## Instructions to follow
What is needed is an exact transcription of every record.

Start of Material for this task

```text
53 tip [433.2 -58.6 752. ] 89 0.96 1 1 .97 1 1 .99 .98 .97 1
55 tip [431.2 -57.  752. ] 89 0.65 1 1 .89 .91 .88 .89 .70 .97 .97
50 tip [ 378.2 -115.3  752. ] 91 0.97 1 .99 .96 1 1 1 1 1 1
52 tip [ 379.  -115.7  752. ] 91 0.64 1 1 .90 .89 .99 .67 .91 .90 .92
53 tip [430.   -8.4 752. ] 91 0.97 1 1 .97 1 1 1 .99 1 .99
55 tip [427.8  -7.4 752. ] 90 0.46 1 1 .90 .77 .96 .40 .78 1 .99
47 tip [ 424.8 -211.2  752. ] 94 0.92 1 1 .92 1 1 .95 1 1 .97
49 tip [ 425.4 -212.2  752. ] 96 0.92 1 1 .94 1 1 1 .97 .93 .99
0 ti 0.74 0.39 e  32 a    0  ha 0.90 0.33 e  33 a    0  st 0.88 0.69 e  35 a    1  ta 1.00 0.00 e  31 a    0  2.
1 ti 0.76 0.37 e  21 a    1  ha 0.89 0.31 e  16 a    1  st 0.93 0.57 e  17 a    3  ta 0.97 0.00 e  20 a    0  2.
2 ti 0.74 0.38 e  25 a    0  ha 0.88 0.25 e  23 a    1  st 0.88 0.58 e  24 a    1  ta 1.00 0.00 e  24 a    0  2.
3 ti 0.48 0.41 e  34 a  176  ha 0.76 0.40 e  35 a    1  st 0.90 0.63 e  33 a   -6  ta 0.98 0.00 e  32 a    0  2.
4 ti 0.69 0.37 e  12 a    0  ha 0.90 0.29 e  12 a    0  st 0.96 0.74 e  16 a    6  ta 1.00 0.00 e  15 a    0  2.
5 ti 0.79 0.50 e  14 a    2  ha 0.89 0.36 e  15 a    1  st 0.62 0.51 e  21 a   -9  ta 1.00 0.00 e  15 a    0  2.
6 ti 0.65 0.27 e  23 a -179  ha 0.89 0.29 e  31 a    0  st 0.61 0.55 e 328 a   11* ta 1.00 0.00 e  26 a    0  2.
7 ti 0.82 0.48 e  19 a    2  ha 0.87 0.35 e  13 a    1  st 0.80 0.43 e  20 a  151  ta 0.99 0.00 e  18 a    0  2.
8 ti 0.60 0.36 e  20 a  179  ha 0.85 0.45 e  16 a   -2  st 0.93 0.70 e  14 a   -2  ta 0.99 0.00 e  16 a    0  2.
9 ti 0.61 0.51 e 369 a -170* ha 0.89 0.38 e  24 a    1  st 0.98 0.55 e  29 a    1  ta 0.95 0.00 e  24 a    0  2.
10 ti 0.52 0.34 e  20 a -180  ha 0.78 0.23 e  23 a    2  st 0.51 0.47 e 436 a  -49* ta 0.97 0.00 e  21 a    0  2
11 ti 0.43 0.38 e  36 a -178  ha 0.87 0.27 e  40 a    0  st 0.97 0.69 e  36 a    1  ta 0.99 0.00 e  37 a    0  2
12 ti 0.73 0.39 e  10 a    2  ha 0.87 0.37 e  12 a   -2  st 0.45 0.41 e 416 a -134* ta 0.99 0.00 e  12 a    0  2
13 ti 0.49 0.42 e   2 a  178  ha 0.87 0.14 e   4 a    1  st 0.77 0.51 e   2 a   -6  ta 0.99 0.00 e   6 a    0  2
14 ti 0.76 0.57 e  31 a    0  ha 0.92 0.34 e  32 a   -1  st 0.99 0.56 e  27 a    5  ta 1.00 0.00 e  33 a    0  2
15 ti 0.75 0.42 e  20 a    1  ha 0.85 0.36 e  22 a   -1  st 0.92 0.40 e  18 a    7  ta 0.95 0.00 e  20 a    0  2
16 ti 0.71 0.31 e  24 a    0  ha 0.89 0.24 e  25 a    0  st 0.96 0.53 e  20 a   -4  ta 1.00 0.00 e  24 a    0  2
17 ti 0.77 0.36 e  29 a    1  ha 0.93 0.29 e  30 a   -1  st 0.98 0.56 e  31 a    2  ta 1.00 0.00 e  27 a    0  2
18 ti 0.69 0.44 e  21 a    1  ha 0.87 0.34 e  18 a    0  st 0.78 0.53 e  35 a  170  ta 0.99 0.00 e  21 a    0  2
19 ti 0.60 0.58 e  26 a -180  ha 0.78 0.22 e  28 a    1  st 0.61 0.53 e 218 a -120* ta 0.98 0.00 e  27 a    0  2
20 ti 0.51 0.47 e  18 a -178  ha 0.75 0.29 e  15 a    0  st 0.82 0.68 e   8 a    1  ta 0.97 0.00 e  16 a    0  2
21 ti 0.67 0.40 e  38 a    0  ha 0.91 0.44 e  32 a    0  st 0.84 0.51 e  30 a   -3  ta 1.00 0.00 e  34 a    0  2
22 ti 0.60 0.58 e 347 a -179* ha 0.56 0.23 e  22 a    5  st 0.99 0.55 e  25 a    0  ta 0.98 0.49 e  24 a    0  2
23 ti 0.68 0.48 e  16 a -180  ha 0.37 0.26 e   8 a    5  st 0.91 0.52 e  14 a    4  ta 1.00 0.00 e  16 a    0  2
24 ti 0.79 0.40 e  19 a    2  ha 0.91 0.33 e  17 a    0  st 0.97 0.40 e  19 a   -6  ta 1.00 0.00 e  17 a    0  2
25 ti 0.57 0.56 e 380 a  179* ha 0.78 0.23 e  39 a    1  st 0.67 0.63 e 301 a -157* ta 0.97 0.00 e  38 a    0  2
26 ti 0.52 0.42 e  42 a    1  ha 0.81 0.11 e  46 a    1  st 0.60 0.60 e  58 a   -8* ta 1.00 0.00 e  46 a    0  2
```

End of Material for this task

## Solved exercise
```text
53 tip [433.2 -58.6 752. ] 89 0.96 1 1 .97 1 1 .99 .98 .97 1
55 tip [431.2 -57.  752. ] 89 0.65 1 1 .89 .91 .88 .89 .70 .97 .97
50 tip [ 378.2 -115.3  752. ] 91 0.97 1 .99 .96 1 1 1 1 1 1
52 tip [ 379.  -115.7  752. ] 91 0.64 1 1 .90 .89 .99 .67 .91 .90 .92
53 tip [430.   -8.4 752. ] 91 0.97 1 1 .97 1 1 1 .99 1 .99
55 tip [427.8  -7.4 752. ] 90 0.46 1 1 .90 .77 .96 .40 .78 1 .99
47 tip [ 424.8 -211.2  752. ] 94 0.92 1 1 .92 1 1 .95 1 1 .97
49 tip [ 425.4 -212.2  752. ] 96 0.92 1 1 .94 1 1 1 .97 .93 .99
0 ti 0.74 0.39 e  32 a    0  ha 0.90 0.33 e  33 a    0  st 0.88 0.69 e  35 a    1  ta 1.00 0.00 e  31 a    0  2.
1 ti 0.76 0.37 e  21 a    1  ha 0.89 0.31 e  16 a    1  st 0.93 0.57 e  17 a    3  ta 0.97 0.00 e  20 a    0  2.
2 ti 0.74 0.38 e  25 a    0  ha 0.88 0.25 e  23 a    1  st 0.88 0.58 e  24 a    1  ta 1.00 0.00 e  24 a    0  2.
3 ti 0.48 0.41 e  34 a  176  ha 0.76 0.40 e  35 a    1  st 0.90 0.63 e  33 a   -6  ta 0.98 0.00 e  32 a    0  2.
4 ti 0.69 0.37 e  12 a    0  ha 0.90 0.29 e  12 a    0  st 0.96 0.74 e  16 a    6  ta 1.00 0.00 e  15 a    0  2.
5 ti 0.79 0.50 e  14 a    2  ha 0.89 0.36 e  15 a    1  st 0.62 0.51 e  21 a   -9  ta 1.00 0.00 e  15 a    0  2.
6 ti 0.65 0.27 e  23 a -179  ha 0.89 0.29 e  31 a    0  st 0.61 0.55 e 328 a   11* ta 1.00 0.00 e  26 a    0  2.
7 ti 0.82 0.48 e  19 a    2  ha 0.87 0.35 e  13 a    1  st 0.80 0.43 e  20 a  151  ta 0.99 0.00 e  18 a    0  2.
8 ti 0.60 0.36 e  20 a  179  ha 0.85 0.45 e  16 a   -2  st 0.93 0.70 e  14 a   -2  ta 0.99 0.00 e  16 a    0  2.
9 ti 0.61 0.51 e 369 a -170* ha 0.89 0.38 e  24 a    1  st 0.98 0.55 e  29 a    1  ta 0.95 0.00 e  24 a    0  2.
10 ti 0.52 0.34 e  20 a -180  ha 0.78 0.23 e  23 a    2  st 0.51 0.47 e 436 a  -49* ta 0.97 0.00 e  21 a    0  2
11 ti 0.43 0.38 e  36 a -178  ha 0.87 0.27 e  40 a    0  st 0.97 0.69 e  36 a    1  ta 0.99 0.00 e  37 a    0  2
12 ti 0.73 0.39 e  10 a    2  ha 0.87 0.37 e  12 a   -2  st 0.45 0.41 e 416 a -134* ta 0.99 0.00 e  12 a    0  2
13 ti 0.49 0.42 e   2 a  178  ha 0.87 0.14 e   4 a    1  st 0.77 0.51 e   2 a   -6  ta 0.99 0.00 e   6 a    0  2
14 ti 0.76 0.57 e  31 a    0  ha 0.92 0.34 e  32 a   -1  st 0.99 0.56 e  27 a    5  ta 1.00 0.00 e  33 a    0  2
15 ti 0.75 0.42 e  20 a    1  ha 0.85 0.36 e  22 a   -1  st 0.92 0.40 e  18 a    7  ta 0.95 0.00 e  20 a    0  2
16 ti 0.71 0.31 e  24 a    0  ha 0.89 0.24 e  25 a    0  st 0.96 0.53 e  20 a   -4  ta 1.00 0.00 e  24 a    0  2
17 ti 0.77 0.36 e  29 a    1  ha 0.93 0.29 e  30 a   -1  st 0.98 0.56 e  31 a    2  ta 1.00 0.00 e  27 a    0  2
18 ti 0.69 0.44 e  21 a    1  ha 0.87 0.34 e  18 a    0  st 0.78 0.53 e  35 a  170  ta 0.99 0.00 e  21 a    0  2
19 ti 0.60 0.58 e  26 a -180  ha 0.78 0.22 e  28 a    1  st 0.61 0.53 e 218 a -120* ta 0.98 0.00 e  27 a    0  2
20 ti 0.51 0.47 e  18 a -178  ha 0.75 0.29 e  15 a    0  st 0.82 0.68 e   8 a    1  ta 0.97 0.00 e  16 a    0  2
21 ti 0.67 0.40 e  38 a    0  ha 0.91 0.44 e  32 a    0  st 0.84 0.51 e  30 a   -3  ta 1.00 0.00 e  34 a    0  2
22 ti 0.60 0.58 e 347 a -179* ha 0.56 0.23 e  22 a    5  st 0.99 0.55 e  25 a    0  ta 0.98 0.49 e  24 a    0  2
23 ti 0.68 0.48 e  16 a -180  ha 0.37 0.26 e   8 a    5  st 0.91 0.52 e  14 a    4  ta 1.00 0.00 e  16 a    0  2
24 ti 0.79 0.40 e  19 a    2  ha 0.91 0.33 e  17 a    0  st 0.97 0.40 e  19 a   -6  ta 1.00 0.00 e  17 a    0  2
25 ti 0.57 0.56 e 380 a  179* ha 0.78 0.23 e  39 a    1  st 0.67 0.63 e 301 a -157* ta 0.97 0.00 e  38 a    0  2
26 ti 0.52 0.42 e  42 a    1  ha 0.81 0.11 e  46 a    1  st 0.60 0.60 e  58 a   -8* ta 1.00 0.00 e  46 a    0  2
```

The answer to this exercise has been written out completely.